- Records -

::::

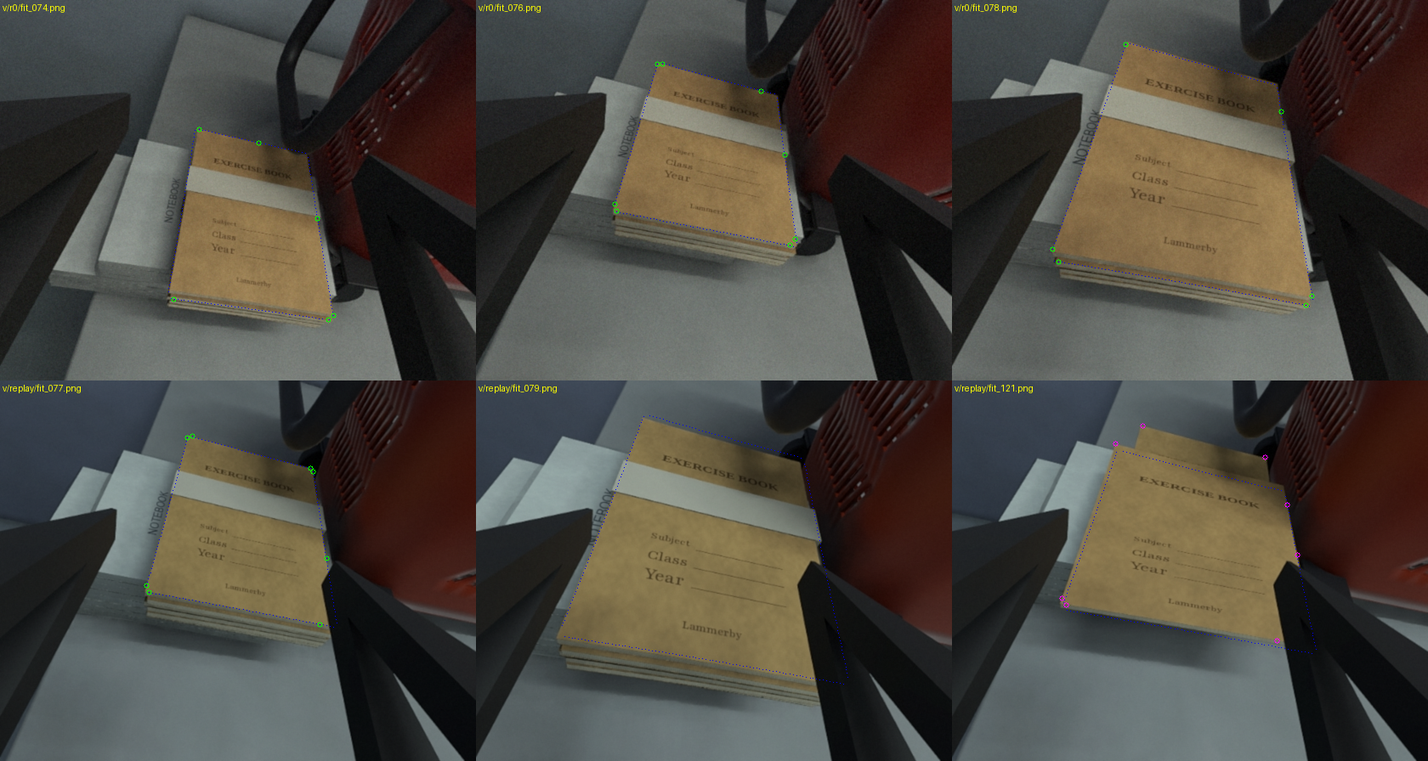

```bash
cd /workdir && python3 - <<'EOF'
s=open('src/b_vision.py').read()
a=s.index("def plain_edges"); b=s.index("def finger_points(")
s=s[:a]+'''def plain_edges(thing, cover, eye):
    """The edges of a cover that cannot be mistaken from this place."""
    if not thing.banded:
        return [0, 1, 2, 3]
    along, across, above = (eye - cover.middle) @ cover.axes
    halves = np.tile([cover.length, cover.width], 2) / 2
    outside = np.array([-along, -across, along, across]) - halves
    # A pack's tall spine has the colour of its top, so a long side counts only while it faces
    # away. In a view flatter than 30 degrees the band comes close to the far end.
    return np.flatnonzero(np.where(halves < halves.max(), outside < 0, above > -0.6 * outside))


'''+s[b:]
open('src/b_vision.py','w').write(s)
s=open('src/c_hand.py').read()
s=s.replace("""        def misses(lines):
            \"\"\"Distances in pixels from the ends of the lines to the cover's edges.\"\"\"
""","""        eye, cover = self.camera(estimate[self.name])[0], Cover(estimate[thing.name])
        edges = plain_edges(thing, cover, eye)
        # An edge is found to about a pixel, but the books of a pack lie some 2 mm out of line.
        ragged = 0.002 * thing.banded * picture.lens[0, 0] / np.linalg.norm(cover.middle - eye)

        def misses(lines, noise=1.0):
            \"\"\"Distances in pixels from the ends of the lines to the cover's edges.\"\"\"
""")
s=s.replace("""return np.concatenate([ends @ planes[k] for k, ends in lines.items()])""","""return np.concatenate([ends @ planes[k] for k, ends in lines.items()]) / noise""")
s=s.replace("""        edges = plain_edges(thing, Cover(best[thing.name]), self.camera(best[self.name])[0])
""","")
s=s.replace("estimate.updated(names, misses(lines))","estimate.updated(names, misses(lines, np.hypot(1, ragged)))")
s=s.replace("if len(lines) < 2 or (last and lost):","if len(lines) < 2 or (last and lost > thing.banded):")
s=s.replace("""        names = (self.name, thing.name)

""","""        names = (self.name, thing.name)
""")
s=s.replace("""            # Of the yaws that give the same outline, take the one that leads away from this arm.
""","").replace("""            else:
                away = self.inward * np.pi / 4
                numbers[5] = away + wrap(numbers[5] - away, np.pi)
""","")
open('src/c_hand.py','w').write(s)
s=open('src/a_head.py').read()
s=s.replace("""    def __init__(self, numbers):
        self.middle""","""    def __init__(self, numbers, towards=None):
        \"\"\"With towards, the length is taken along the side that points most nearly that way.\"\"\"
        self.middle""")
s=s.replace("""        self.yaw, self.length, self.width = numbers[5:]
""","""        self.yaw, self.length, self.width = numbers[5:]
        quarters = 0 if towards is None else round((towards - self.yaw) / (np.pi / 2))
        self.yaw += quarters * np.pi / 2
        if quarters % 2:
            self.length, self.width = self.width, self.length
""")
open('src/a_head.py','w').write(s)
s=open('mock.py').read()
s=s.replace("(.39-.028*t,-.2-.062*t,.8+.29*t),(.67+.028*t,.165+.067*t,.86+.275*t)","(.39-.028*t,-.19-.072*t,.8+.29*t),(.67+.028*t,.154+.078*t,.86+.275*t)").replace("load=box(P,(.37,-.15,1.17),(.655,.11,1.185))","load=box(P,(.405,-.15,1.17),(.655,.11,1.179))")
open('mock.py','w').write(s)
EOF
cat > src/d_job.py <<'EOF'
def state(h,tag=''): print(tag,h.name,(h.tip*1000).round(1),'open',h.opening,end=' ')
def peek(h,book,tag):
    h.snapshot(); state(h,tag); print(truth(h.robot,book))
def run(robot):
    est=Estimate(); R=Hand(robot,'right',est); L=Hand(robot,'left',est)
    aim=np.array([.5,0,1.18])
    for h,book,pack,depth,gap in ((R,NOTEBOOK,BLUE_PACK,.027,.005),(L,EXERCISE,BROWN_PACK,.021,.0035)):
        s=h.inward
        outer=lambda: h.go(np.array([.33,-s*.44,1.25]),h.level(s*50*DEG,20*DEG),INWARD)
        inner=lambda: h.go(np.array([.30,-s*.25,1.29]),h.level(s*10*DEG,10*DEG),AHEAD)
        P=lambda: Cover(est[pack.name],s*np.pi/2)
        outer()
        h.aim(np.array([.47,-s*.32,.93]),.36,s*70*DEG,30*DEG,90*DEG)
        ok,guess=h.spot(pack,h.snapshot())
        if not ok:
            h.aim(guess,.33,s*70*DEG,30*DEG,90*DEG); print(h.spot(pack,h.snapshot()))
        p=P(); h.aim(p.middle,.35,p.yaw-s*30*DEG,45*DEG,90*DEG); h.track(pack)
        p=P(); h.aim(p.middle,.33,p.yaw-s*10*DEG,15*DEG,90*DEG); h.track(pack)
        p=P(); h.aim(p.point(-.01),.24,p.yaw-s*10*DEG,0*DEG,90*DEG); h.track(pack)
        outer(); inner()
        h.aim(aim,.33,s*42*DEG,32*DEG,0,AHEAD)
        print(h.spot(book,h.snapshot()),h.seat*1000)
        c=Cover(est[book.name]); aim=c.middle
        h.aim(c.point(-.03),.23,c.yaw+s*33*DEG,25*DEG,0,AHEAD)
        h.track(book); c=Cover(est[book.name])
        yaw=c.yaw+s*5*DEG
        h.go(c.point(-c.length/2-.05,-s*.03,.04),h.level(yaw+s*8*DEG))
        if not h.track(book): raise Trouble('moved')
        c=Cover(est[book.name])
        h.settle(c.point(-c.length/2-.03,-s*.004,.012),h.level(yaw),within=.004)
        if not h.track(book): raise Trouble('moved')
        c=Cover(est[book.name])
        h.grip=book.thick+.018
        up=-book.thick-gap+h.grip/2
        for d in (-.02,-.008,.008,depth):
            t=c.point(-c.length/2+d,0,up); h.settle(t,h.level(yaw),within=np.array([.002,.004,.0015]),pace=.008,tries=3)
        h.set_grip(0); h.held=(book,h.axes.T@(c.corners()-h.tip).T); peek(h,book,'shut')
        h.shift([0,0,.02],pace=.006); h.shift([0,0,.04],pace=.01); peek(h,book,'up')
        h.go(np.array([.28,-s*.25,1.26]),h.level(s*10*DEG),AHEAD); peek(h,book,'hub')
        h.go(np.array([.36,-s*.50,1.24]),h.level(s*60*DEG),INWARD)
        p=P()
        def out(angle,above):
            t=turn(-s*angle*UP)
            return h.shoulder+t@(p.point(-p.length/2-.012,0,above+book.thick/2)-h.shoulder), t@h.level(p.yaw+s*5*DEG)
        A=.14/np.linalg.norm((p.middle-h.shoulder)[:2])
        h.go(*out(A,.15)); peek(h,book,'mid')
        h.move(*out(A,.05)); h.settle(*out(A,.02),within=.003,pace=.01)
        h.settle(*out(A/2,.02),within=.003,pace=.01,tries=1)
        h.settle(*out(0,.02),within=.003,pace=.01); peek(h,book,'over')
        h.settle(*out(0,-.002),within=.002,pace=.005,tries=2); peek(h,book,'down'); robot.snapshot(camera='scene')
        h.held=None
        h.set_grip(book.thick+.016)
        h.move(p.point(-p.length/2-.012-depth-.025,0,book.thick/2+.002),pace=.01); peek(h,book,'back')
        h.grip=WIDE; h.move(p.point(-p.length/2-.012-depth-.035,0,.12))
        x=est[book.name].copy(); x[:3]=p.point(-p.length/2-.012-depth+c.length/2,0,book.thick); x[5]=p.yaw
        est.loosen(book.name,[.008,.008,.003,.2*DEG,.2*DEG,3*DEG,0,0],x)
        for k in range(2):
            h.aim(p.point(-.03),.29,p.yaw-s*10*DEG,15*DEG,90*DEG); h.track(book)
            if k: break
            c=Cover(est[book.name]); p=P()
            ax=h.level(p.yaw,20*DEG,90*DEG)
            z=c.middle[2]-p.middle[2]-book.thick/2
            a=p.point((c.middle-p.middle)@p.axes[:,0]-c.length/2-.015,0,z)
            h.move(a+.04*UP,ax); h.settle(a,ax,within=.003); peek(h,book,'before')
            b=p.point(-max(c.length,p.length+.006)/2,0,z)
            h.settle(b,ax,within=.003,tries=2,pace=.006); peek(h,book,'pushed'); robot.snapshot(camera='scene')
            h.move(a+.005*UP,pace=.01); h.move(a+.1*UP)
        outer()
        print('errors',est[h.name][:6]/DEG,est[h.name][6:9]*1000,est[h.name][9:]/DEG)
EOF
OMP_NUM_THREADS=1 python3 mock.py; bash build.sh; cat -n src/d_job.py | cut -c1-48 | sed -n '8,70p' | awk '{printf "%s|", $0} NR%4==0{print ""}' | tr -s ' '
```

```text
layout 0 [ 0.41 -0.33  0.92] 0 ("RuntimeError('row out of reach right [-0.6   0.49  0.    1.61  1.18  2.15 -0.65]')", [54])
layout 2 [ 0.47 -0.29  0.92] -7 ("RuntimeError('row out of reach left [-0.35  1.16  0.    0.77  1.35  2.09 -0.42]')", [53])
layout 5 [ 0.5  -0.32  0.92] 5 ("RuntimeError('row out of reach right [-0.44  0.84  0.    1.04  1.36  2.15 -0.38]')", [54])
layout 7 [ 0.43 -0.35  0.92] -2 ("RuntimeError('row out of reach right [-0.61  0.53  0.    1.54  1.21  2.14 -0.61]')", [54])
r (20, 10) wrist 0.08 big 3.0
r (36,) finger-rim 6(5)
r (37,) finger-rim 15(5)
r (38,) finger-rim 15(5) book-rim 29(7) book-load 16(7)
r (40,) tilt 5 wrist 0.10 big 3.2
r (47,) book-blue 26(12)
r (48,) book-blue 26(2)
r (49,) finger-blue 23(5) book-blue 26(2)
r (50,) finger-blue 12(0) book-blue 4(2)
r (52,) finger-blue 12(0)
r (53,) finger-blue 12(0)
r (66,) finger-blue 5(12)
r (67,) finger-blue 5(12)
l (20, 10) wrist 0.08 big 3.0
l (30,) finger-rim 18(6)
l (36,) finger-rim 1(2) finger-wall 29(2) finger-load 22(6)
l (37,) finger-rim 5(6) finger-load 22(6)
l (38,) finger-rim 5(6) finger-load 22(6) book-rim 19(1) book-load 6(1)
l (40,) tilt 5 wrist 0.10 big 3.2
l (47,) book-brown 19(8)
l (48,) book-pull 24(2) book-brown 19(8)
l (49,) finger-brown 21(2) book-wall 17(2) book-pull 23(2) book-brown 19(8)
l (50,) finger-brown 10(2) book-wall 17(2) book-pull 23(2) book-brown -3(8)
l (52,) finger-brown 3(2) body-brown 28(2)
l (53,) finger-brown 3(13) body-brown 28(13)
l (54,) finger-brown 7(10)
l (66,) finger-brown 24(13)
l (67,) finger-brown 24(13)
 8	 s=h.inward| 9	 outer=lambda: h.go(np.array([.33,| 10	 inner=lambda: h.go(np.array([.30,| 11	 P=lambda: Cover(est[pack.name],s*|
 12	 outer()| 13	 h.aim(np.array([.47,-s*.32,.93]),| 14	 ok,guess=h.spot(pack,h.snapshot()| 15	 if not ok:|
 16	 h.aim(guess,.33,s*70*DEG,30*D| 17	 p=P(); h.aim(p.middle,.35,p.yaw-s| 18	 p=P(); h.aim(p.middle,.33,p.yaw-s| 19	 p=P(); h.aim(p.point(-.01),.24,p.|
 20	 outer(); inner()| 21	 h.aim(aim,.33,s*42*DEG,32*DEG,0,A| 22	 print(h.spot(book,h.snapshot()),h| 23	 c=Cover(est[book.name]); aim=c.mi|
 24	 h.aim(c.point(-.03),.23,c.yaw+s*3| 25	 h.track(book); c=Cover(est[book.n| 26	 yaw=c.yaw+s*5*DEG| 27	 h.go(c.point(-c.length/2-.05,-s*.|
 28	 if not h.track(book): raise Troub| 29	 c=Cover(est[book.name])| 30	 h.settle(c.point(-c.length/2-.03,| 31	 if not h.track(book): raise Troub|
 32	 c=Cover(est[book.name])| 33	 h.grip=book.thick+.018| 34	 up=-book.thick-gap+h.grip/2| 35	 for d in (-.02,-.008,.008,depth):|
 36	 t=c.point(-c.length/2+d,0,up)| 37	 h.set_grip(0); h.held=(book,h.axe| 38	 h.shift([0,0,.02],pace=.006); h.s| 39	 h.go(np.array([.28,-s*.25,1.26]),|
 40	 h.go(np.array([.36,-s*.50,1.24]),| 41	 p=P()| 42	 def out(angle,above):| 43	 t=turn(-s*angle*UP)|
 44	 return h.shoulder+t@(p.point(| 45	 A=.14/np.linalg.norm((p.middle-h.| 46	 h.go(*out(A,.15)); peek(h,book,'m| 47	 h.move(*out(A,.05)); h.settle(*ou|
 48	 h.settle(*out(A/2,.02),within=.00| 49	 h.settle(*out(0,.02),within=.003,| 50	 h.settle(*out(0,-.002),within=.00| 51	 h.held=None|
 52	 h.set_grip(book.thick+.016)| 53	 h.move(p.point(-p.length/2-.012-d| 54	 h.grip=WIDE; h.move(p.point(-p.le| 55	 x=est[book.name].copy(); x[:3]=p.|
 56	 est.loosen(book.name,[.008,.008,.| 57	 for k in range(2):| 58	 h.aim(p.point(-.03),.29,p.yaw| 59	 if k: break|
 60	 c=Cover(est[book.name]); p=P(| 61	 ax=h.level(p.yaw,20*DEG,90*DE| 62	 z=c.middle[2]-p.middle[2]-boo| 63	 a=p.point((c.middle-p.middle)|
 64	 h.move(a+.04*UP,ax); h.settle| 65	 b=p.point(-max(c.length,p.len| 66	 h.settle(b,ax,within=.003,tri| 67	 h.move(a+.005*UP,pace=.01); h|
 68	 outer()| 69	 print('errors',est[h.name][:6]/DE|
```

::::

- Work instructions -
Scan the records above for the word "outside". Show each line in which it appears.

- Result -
    outside = np.array([-along, -across, along, across]) - halves
    return np.flatnonzero(np.where(halves < halves.max(), outside < 0, above > -0.6 * outside))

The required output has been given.